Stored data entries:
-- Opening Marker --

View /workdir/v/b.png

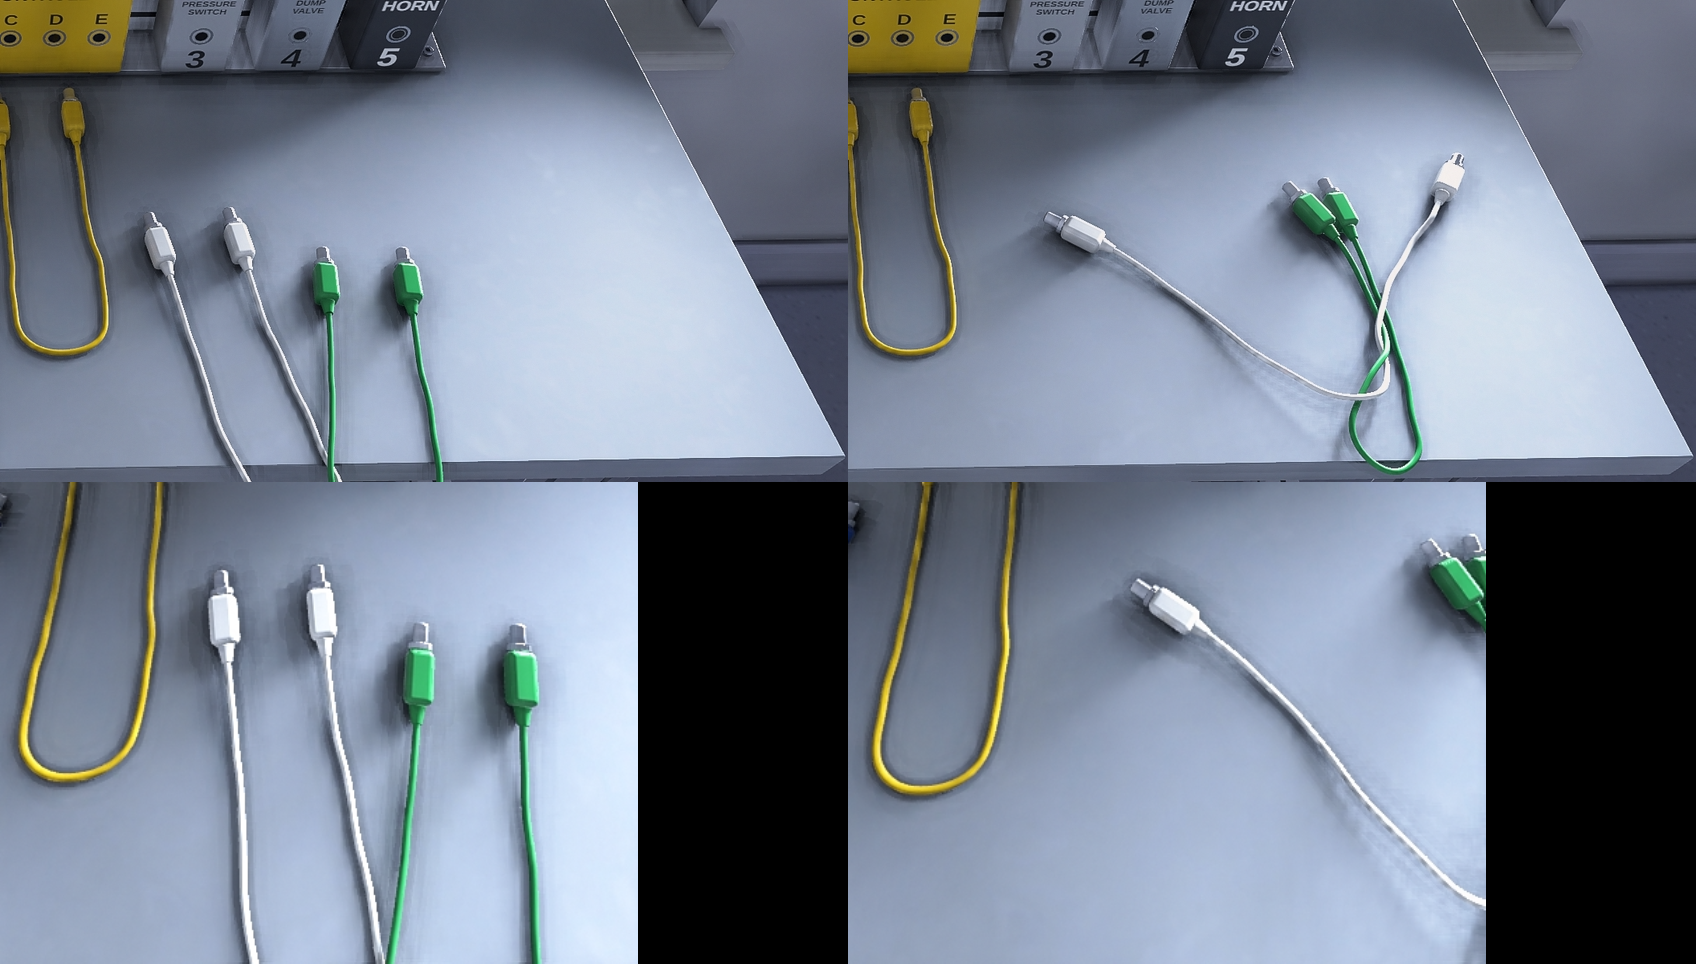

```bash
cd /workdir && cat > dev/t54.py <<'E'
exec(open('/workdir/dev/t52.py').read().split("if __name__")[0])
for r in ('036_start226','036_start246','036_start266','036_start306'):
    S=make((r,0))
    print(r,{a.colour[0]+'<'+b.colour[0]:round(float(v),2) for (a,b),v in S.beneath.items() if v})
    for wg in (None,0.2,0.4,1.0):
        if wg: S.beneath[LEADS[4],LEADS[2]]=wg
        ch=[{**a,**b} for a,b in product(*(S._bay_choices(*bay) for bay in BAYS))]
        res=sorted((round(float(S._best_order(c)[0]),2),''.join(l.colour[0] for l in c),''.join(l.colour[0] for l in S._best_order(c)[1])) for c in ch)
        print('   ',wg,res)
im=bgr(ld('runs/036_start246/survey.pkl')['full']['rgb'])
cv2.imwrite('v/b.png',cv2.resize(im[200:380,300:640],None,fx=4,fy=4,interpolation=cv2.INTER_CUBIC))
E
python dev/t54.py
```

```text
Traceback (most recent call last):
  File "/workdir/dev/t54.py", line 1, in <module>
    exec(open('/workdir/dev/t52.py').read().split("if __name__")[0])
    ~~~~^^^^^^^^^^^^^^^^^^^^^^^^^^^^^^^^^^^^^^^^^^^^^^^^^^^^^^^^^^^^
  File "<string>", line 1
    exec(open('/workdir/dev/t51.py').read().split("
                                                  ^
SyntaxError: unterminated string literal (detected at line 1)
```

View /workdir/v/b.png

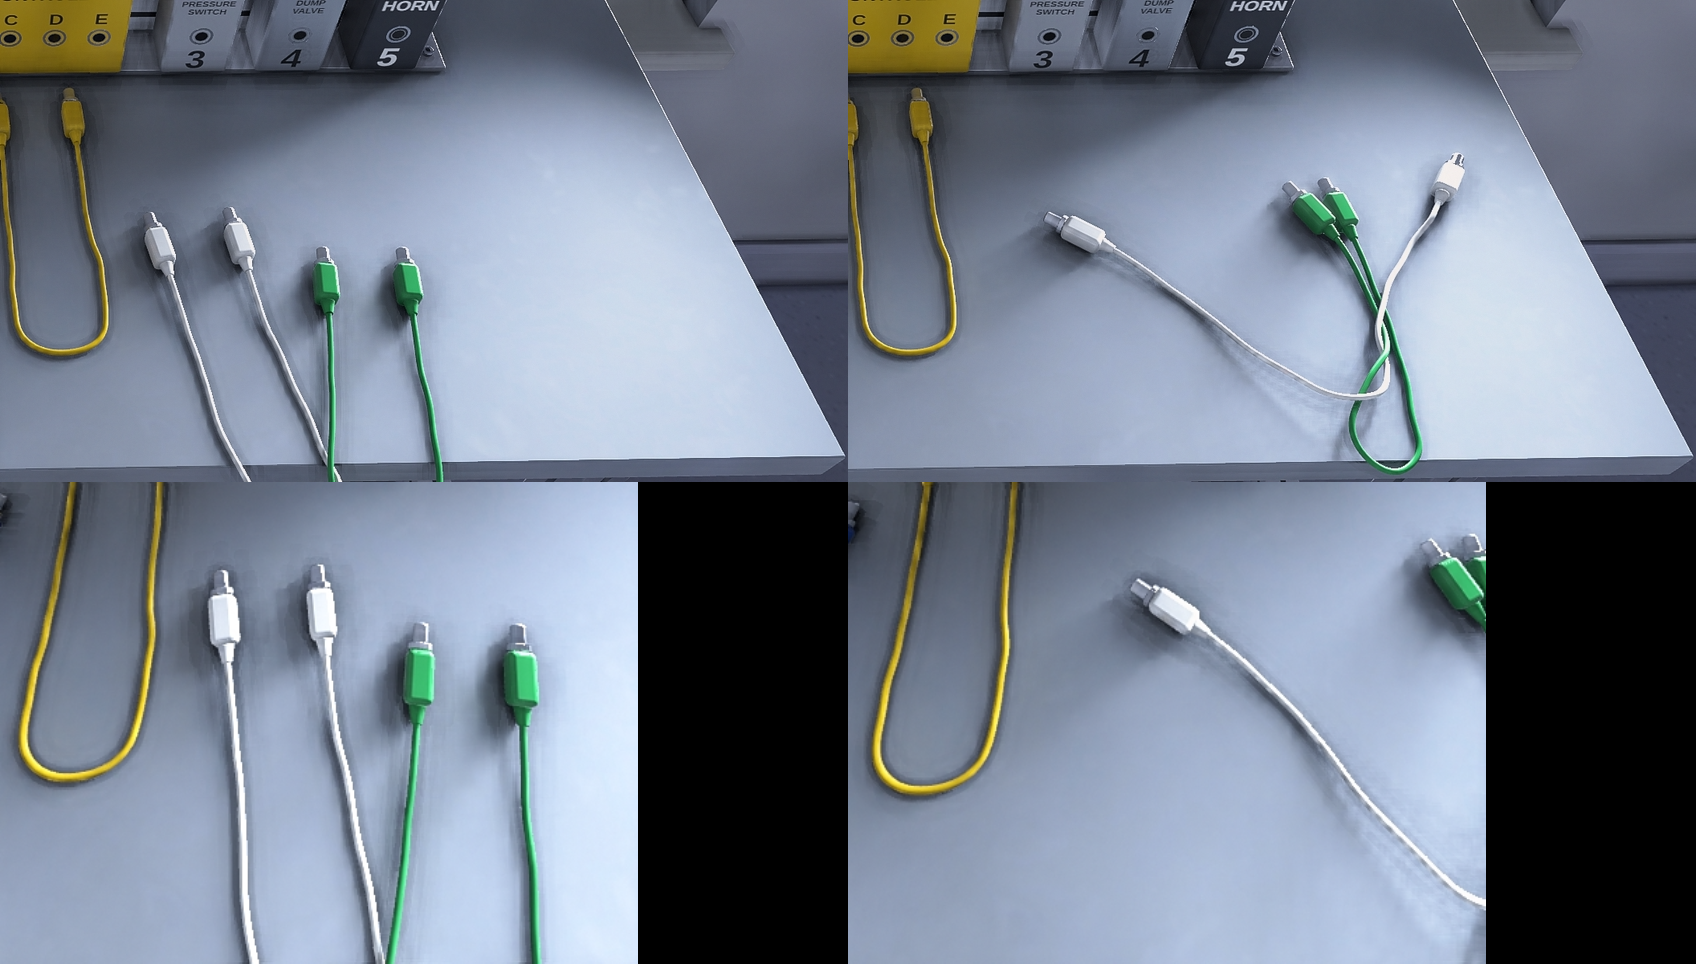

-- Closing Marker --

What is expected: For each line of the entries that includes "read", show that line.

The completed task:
exec(open('/workdir/dev/t52.py').read().split("if __name__")[0])
    exec(open('/workdir/dev/t52.py').read().split("if __name__")[0])
    exec(open('/workdir/dev/t51.py').read().split("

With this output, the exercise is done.